As he searched the room as inconspicuously as possible, another, more horrible scenario occurred to him.
They were really gone. Not outside and not in a private room. But gone.
Well, he’d asked for it, hadn’t he? Literally.
Adele emerged from the hallway with her head high and her disguising hat in place. He couldn’t see her face as she made her way through the crowd and to the front entrance, but he knew she was still angry. Adele didn’t like not getting what she wanted any more than he did.
Wolf took a brandy from a passing waiter, and downed it in one shot. He’d known all along that no one could be as innocent and pure as Molly had always pretended to be. He’d tried from the beginning to corrupt her, to introduce her to the pleasures that lay off the path.
How well he’d succeeded.
A seat was vacated at a nearby table where a rousing poker game was going on, and Wolf took it. Smiles faded as he glared at each and every one of his opponents.

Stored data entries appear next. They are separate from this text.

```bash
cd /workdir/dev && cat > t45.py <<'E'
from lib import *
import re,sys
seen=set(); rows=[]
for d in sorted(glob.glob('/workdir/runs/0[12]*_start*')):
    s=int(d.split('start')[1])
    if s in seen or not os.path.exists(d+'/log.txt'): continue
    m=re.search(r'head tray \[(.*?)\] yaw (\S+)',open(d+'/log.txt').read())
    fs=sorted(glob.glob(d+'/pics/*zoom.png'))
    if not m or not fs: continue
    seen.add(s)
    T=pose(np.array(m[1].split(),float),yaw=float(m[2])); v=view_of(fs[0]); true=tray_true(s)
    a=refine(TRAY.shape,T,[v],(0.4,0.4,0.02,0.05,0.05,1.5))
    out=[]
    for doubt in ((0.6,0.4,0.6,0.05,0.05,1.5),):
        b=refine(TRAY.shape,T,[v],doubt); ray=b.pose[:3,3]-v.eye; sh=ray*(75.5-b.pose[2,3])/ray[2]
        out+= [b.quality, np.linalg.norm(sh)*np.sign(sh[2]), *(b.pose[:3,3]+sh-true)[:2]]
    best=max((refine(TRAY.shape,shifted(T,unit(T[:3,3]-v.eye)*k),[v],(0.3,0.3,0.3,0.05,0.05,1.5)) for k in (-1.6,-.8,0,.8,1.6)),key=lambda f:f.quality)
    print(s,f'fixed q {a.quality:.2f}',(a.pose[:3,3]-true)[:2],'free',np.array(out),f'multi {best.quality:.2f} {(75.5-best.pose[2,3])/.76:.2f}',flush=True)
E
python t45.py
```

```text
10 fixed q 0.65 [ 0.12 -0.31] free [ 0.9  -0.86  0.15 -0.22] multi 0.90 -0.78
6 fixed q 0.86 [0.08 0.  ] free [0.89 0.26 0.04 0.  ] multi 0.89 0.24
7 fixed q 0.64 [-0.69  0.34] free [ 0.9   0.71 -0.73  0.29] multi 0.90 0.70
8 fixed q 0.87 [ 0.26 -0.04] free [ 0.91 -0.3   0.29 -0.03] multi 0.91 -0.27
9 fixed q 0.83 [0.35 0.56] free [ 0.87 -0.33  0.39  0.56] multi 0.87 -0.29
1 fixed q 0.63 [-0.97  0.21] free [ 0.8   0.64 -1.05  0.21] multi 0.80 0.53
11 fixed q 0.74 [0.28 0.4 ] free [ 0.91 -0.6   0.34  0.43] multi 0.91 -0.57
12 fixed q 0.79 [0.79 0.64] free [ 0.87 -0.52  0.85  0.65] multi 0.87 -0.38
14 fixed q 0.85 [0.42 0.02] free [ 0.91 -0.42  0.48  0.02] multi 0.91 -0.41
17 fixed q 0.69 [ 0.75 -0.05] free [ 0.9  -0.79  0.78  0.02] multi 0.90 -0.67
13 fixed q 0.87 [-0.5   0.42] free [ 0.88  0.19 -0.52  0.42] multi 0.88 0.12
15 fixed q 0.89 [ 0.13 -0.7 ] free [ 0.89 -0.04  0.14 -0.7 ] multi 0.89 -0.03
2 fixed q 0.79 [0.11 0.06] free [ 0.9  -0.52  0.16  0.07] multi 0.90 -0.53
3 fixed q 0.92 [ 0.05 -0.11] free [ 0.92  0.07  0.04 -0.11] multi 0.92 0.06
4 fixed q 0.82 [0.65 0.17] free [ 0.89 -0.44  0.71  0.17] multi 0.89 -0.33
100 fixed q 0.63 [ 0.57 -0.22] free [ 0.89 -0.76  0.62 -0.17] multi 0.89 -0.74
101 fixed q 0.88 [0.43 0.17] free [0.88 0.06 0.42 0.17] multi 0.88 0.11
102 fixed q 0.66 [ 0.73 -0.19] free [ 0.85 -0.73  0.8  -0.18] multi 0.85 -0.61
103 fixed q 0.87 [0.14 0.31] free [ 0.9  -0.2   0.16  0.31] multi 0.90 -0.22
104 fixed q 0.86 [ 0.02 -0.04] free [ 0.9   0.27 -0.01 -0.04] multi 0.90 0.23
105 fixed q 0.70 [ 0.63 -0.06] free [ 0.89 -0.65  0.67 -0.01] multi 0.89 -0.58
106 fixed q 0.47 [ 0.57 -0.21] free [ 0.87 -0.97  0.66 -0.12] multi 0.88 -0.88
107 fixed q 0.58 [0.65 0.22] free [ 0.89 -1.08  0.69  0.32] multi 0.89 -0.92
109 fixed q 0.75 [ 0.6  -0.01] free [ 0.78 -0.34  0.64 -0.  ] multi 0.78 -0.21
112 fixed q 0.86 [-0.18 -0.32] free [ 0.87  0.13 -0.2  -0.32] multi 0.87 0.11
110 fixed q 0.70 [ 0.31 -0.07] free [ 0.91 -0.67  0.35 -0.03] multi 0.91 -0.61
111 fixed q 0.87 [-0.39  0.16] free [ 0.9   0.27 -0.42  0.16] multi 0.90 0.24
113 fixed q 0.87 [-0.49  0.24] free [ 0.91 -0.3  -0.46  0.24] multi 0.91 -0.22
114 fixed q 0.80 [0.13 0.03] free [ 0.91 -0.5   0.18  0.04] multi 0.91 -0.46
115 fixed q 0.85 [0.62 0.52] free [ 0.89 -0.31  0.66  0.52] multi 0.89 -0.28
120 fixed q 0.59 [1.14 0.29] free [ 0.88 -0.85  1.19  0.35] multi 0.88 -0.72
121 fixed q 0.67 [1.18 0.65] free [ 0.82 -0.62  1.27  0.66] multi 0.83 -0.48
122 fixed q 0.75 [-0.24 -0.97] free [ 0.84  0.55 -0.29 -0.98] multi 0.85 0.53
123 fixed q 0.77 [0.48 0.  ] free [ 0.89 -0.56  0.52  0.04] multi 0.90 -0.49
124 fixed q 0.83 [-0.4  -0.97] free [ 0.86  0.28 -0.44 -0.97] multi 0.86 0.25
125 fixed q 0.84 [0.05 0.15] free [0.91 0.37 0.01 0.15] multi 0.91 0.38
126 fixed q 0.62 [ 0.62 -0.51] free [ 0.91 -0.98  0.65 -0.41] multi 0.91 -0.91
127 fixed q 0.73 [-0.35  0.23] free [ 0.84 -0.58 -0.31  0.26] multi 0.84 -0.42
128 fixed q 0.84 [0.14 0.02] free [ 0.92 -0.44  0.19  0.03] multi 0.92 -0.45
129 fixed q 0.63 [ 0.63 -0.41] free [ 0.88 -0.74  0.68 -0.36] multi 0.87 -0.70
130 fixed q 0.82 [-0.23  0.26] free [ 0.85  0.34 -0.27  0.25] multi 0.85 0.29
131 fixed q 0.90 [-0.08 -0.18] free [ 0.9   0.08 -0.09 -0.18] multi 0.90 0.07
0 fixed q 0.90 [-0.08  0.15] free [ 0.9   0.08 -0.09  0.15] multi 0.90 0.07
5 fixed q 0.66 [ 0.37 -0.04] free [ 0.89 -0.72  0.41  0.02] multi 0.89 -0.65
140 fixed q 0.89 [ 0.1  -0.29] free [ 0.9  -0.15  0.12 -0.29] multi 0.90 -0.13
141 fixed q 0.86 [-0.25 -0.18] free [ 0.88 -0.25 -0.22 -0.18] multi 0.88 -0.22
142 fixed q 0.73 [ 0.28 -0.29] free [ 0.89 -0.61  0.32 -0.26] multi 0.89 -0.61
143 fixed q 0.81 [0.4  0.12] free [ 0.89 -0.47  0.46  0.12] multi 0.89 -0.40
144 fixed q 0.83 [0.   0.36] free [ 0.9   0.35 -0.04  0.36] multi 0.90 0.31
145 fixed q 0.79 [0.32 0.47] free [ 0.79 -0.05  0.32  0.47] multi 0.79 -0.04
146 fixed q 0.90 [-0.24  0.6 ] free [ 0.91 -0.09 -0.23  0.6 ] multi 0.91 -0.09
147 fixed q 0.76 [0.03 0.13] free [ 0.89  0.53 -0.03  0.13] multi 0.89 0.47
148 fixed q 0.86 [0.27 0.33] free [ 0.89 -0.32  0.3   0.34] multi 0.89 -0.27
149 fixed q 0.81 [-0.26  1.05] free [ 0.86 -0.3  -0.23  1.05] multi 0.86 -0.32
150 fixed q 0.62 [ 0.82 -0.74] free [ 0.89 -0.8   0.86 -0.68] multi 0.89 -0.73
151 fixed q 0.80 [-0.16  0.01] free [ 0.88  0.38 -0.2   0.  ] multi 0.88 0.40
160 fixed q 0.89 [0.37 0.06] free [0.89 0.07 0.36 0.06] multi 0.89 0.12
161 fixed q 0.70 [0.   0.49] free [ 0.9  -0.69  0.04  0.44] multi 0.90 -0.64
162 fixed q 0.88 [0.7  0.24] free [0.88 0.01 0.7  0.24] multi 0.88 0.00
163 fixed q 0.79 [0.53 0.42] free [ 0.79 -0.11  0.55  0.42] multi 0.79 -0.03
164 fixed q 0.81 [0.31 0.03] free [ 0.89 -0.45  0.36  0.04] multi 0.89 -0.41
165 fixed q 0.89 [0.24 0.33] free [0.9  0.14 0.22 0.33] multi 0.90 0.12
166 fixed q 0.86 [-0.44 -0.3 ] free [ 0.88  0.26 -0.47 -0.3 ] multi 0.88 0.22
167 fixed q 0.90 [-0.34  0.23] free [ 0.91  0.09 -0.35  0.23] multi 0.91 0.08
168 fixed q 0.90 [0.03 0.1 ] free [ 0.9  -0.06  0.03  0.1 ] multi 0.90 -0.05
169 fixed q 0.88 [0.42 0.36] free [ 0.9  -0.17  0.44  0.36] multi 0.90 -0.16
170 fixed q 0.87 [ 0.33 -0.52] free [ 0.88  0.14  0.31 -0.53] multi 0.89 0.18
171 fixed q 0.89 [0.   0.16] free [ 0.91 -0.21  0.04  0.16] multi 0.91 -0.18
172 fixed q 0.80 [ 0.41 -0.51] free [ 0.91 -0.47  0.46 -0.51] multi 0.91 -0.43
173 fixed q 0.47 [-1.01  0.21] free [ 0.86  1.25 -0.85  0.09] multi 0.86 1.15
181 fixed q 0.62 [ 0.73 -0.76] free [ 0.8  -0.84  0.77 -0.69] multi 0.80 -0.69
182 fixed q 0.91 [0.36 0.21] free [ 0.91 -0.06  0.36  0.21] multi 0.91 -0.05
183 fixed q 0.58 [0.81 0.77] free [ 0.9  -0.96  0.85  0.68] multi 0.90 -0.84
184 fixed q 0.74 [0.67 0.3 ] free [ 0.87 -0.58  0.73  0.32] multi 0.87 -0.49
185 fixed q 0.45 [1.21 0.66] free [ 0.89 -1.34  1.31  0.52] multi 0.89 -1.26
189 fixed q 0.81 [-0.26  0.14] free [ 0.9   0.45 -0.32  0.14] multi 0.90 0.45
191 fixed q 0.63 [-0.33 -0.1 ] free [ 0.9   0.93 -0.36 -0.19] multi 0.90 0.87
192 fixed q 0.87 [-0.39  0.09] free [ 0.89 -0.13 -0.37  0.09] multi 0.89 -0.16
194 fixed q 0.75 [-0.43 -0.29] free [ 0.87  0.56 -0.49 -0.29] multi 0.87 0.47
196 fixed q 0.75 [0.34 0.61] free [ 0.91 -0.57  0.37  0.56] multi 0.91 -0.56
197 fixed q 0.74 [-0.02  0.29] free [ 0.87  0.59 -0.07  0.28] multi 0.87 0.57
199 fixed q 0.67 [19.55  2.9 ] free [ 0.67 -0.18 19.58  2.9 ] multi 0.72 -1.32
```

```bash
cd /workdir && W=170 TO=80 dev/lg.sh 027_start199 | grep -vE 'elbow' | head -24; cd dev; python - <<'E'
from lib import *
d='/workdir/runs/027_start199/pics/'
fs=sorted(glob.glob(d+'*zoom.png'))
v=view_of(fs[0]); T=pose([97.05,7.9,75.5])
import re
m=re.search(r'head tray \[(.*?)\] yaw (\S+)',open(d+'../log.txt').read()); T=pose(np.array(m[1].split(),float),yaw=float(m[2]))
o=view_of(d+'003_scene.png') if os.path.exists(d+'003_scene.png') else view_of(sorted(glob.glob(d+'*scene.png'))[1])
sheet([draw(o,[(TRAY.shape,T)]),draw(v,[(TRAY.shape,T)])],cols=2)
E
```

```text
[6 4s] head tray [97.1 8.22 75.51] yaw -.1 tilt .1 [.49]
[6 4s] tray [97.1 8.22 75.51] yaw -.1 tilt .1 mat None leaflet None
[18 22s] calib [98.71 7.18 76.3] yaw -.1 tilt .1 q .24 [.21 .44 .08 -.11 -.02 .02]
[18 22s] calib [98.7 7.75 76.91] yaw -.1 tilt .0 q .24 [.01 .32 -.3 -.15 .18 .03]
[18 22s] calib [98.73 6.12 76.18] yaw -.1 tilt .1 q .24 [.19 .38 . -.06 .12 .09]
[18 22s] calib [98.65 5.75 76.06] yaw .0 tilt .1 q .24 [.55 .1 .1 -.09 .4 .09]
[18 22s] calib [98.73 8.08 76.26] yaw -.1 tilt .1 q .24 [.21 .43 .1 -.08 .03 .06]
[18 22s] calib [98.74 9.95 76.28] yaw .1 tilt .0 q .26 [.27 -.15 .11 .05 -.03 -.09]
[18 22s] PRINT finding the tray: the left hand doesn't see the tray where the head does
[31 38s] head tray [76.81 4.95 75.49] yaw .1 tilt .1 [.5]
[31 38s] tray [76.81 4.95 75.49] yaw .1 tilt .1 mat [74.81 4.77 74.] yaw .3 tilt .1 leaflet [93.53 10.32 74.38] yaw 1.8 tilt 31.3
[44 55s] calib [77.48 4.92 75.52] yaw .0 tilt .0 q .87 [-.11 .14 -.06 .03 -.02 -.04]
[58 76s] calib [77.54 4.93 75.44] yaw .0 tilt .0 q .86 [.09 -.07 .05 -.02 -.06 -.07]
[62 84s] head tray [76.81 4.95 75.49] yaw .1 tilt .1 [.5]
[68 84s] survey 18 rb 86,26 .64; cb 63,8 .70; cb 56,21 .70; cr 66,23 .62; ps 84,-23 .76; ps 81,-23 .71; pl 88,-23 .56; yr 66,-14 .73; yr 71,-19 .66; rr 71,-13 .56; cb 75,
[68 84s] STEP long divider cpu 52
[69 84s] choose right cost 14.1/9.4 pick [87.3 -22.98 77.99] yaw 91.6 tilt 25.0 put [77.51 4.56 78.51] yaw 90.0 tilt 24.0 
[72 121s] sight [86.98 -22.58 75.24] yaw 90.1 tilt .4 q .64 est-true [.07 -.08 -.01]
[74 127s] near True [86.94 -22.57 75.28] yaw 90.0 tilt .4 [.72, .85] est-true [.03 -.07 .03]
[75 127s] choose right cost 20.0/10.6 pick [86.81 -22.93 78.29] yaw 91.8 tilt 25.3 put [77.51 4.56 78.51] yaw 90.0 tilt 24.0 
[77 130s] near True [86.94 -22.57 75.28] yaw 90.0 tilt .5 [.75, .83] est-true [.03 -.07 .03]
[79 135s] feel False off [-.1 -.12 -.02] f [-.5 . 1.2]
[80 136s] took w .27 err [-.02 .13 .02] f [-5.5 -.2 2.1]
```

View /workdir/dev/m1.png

He won the first hand, but there was no joy in it. The man next to him gathered the winnings and placed the money before Wolf, when it became obvious Wolf wasn’t going to do it himself.
The second hand was terrible, and Wolf folded early. While the hand was played out he glanced around the room, unconsciously and then consciously searching for Molly or Foster.
The third hand nearly gave him heart failure. A pair of queens, diamonds and hearts.
Before the hand was finished, Wolf tossed his cards into the center of the table and abandoned the game.
He made his way through the crowd, ignoring friendly greetings and vigorous challenges. The noises and the images around him blurred, turning Phil’s into a gray nightmare. Dammit, she was his wife.
Wolf was headed for the door with a single and unbending purpose.
“Good evening, Mr. Trevelyan,” Phil said formally as Wolf passed. “I do hope Mrs. Trevelyan reached her destination safely.”
Wolf stopped in mid-stride and spun around. “What do you mean?”
“She left here not long ago, and said she was going to walk.” Phil sounded rather horrified at the prospect. “I did offer to see her into a carriage, but she left rather quickly.”
“Alone?” Wolf asked with a lift of his eyebrows.
“Yes, sir. She seemed, if I may say so, rather anxious.”
“She would,” Wolf muttered.
“Excuse me, sir?” Phil leaned forward to hear more clearly.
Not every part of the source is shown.